Menurut penelitian Warsito E. (2006) menunjukkan bahwa Perawat pelaksana yang mempunyai persepsi tentang fungsi pengarahan kepala ruang tidak baik, cenderung pelaksanaan manajemen asuhan keperawatannya juga tidak baik (p<0,05 dan nilai Exp B=4,888).

6. Ketersediaan SOP

Ketidaktersediaan Standart Operating Prosedure (SOP) di rumah sakit mengakibatkan sebagian perawat tidak melaksanakan prinsip enam benar dengan baik.Sebagian perawat di rumah sakit tidak mengetahui SOP pemberian obat kepada klien. Akibat dari ketidaktersediaan SOP, terjadi kesalahan dalam pemberian obat karena tidak memperhatikan prinsip-prinsip enam benar dalam pemberian obat.

Sebagian rumah sakit tidak memiliki fasilitas yang baik dalam memberikan obat kepada klien. Akibat dari ketidaksediaan fasilitas pemberian obat, banyak perawat mengabaikan

prinsip dari pemberian obat. Dengan tidak diperhatikannya prinsip-prinsip dalam pemberian obat mengakibat kelalaian yang berakibat fatal pada kesehatan klien.

Rendahnya variabel job procedure dalam memengaruhi kinerja individu dapat dilihat dari rendahnya skor pada indikator pemahaman terhadap SOP dan lemahnya pemahaman terhadap indikator SOP yang dapat menjamin terciptanya layanan yang baku. Kenyataan lain menunjukkan bahwa SOP yang ada belum tersosialiasi dengan baik hingga ke tingkat end-user, walau pun di beberapa unit kerja sudah terstandar ISO 9001:2000 atau ISO 9001:2008. Jika mengacu pada hasil penelitian Kosasih dan Budiani (2007) serta Novealdy (2012), dimana variabel personal knowledge berpengaruh terhadap variabel job procedure, artinya semakin baik personal knowledge maka pemahaman terhadap job procedure juga semaikin baik, begitu pula sebaliknya semakin rendah personal knowledge maka pemahaman terhadap job procedure juga semaikin rendah. Jika merujuk pada hasil penelitian keduanya terbukti bahwa rendahnya atau tidak signifikannya variabel personal knowledge berdampak pada variabel job procedure dalam memengaruhi kinerja individu.

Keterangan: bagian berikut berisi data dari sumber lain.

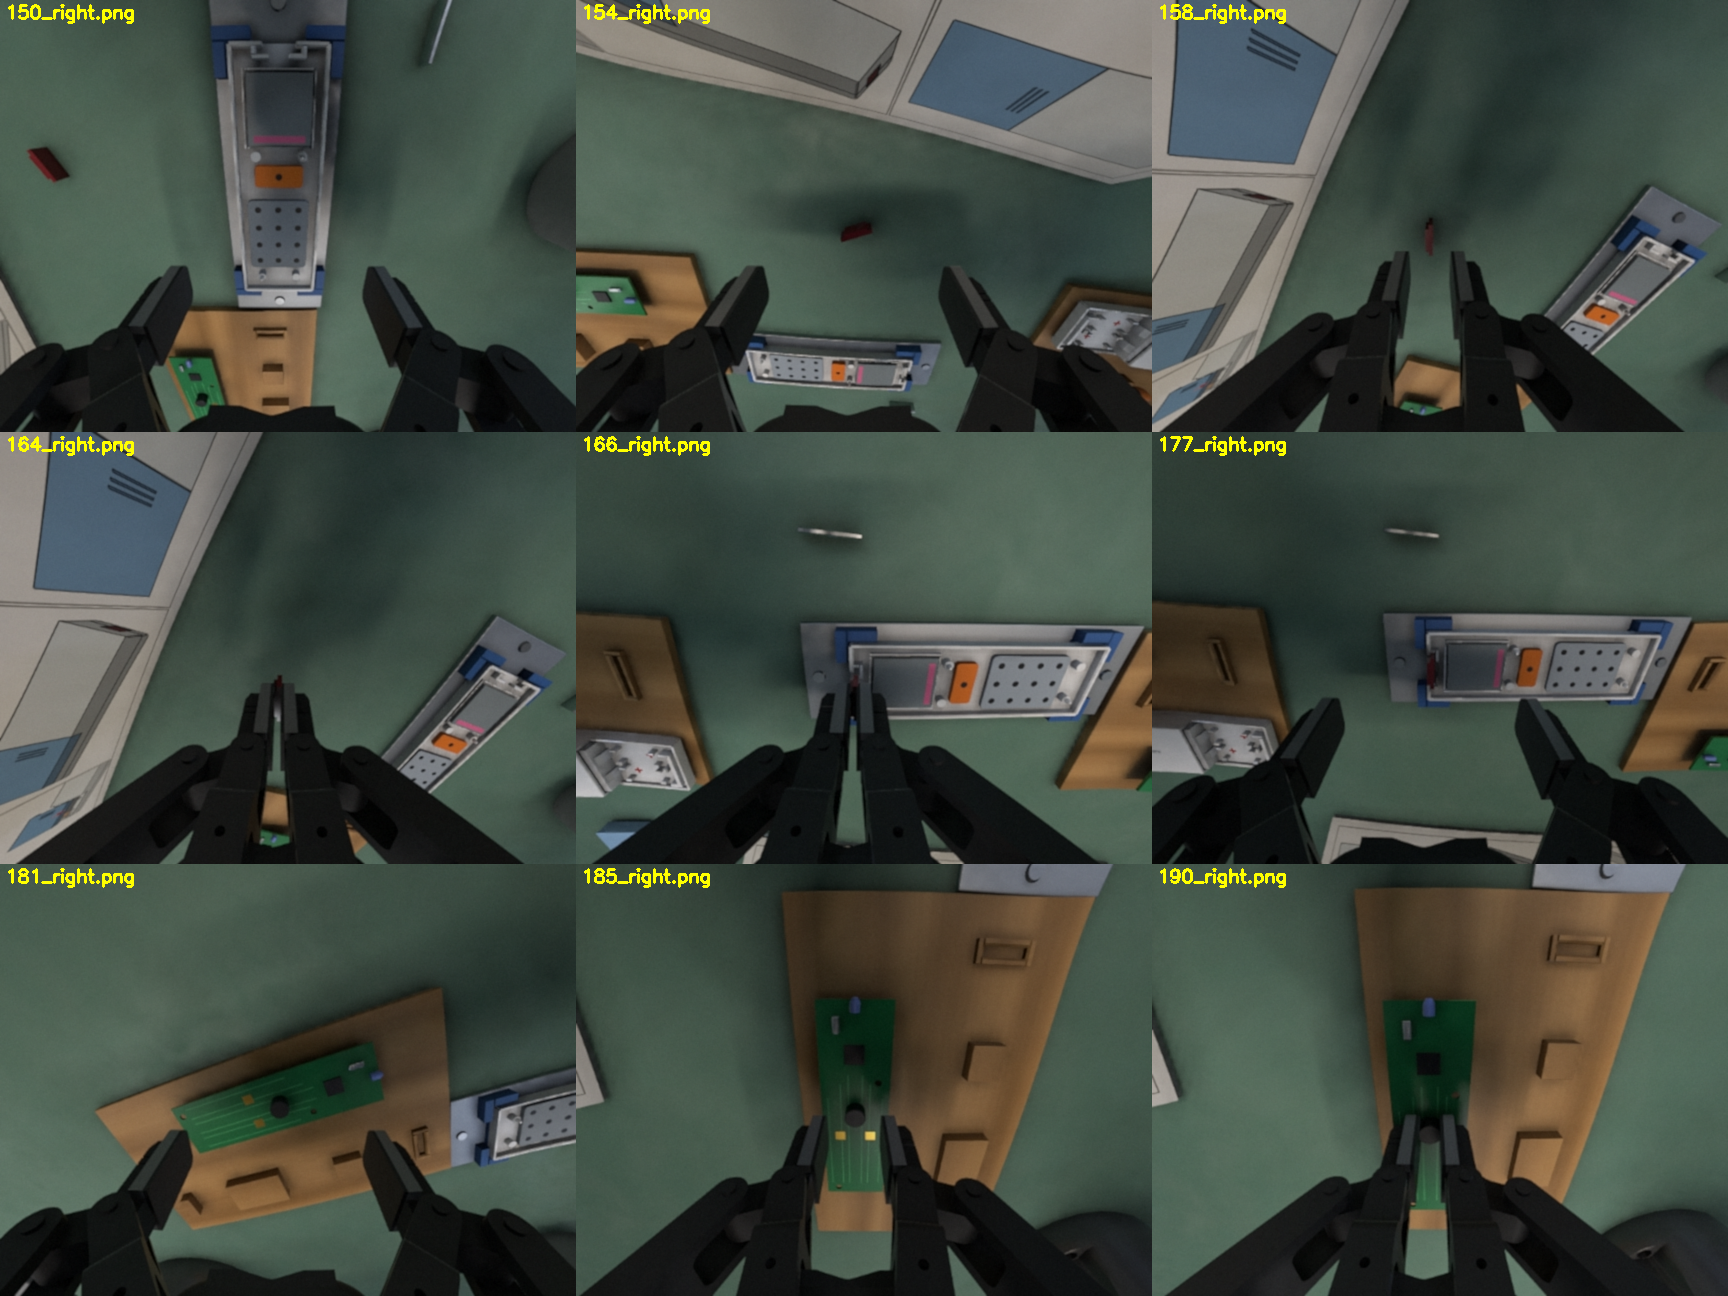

Menurut Prasastin (2012) yang berjudul faktor-faktor yang berhubungan dengan kinerja petugas surveilans epidemiologi penyakit malaria tingkat puskesmas di Kabupaten Kebumen Tahun 2012 menunjukkan bahwa 27 puskesmas dengan kinerja puskesmas baik dan cukup baik pada puskesmas yang memiliki disiplin kerja SOP baik memiliki selisih 26% dan jika dibandingkan dengan kinerja puskesmas baik dan kurang baik memiliki selisih sebesar 18,5%. Sedangkan kinerja puskesmas cukup baik dan kurang baik pada puskesmas yang memiliki disiplin kerja SOP cukup baik memiliki selisih 7,4%. Hasil analisis yang diperoleh dari uji alternatif Chi square yaitu uji Kolmogorov smirnov menunjukkan bahwa nilai p value 0,100 (> α = 0,05), sehingga Ha ditolak, yang artinya tidak ada hubungan antara disiplin kerja Standar Operasional Prosedur (SOP) petugas surveilans epidemiologi penyakit malaria dengan kinerja petugas surveilans epidemiologi penyakit malaria tingkat puskesmas di Kabupaten Kebumen tahun 2012.